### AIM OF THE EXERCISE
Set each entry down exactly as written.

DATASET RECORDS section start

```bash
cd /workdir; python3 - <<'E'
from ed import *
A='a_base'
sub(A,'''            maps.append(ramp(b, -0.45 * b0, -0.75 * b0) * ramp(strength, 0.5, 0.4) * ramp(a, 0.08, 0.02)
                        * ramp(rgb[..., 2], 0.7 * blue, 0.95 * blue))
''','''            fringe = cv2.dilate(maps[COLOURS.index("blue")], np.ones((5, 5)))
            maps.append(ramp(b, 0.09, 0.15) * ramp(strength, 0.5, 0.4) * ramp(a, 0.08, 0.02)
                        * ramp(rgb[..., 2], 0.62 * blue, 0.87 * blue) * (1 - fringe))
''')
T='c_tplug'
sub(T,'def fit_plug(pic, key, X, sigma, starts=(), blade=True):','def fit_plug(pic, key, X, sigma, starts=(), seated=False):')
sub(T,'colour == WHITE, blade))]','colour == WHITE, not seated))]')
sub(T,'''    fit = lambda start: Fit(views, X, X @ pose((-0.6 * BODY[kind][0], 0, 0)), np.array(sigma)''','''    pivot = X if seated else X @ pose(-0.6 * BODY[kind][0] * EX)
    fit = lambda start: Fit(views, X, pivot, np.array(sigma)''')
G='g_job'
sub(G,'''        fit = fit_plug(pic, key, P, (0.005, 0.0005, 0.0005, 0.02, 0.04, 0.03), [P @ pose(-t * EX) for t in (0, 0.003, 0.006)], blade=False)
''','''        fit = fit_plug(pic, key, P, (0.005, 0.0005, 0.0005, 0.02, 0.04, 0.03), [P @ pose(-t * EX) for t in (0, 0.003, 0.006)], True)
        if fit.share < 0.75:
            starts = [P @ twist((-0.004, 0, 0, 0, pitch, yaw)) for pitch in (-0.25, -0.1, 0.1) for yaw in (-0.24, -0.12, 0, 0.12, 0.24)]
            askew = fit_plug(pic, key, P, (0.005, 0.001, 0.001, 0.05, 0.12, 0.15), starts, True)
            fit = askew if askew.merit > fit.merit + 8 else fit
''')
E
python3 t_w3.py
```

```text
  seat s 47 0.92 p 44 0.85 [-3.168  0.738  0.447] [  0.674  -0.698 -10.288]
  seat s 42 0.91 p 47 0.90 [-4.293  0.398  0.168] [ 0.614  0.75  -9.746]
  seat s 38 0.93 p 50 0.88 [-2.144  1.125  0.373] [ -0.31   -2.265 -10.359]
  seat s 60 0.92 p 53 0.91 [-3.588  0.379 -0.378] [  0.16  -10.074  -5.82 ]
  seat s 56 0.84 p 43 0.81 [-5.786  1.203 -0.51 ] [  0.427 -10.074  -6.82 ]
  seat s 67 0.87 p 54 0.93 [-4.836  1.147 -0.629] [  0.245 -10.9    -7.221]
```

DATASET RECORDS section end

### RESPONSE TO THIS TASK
```bash
cd /workdir; python3 - <<'E'
from ed import *
A='a_base'
sub(A,'''            maps.append(ramp(b, -0.45 * b0, -0.75 * b0) * ramp(strength, 0.5, 0.4) * ramp(a, 0.08, 0.02)
                        * ramp(rgb[..., 2], 0.7 * blue, 0.95 * blue))
''','''            fringe = cv2.dilate(maps[COLOURS.index("blue")], np.ones((5, 5)))
            maps.append(ramp(b, 0.09, 0.15) * ramp(strength, 0.5, 0.4) * ramp(a, 0.08, 0.02)
                        * ramp(rgb[..., 2], 0.62 * blue, 0.87 * blue) * (1 - fringe))
''')
T='c_tplug'
sub(T,'def fit_plug(pic, key, X, sigma, starts=(), blade=True):','def fit_plug(pic, key, X, sigma, starts=(), seated=False):')
sub(T,'colour == WHITE, blade))]','colour == WHITE, not seated))]')
sub(T,'''    fit = lambda start: Fit(views, X, X @ pose((-0.6 * BODY[kind][0], 0, 0)), np.array(sigma)''','''    pivot = X if seated else X @ pose(-0.6 * BODY[kind][0] * EX)
    fit = lambda start: Fit(views, X, pivot, np.array(sigma)''')
G='g_job'
sub(G,'''        fit = fit_plug(pic, key, P, (0.005, 0.0005, 0.0005, 0.02, 0.04, 0.03), [P @ pose(-t * EX) for t in (0, 0.003, 0.006)], blade=False)
''','''        fit = fit_plug(pic, key, P, (0.005, 0.0005, 0.0005, 0.02, 0.04, 0.03), [P @ pose(-t * EX) for t in (0, 0.003, 0.006)], True)
        if fit.share < 0.75:
            starts = [P @ twist((-0.004, 0, 0, 0, pitch, yaw)) for pitch in (-0.25, -0.1, 0.1) for yaw in (-0.24, -0.12, 0, 0.12, 0.24)]
            askew = fit_plug(pic, key, P, (0.005, 0.001, 0.001, 0.05, 0.12, 0.15), starts, True)
            fit = askew if askew.merit > fit.merit + 8 else fit
''')
E
python3 t_w3.py
```

```text
  seat s 47 0.92 p 44 0.85 [-3.168  0.738  0.447] [  0.674  -0.698 -10.288]
  seat s 42 0.91 p 47 0.90 [-4.293  0.398  0.168] [ 0.614  0.75  -9.746]
  seat s 38 0.93 p 50 0.88 [-2.144  1.125  0.373] [ -0.31   -2.265 -10.359]
  seat s 60 0.92 p 53 0.91 [-3.588  0.379 -0.378] [  0.16  -10.074  -5.82 ]
  seat s 56 0.84 p 43 0.81 [-5.786  1.203 -0.51 ] [  0.427 -10.074  -6.82 ]
  seat s 67 0.87 p 54 0.93 [-4.836  1.147 -0.629] [  0.245 -10.9    -7.221]
```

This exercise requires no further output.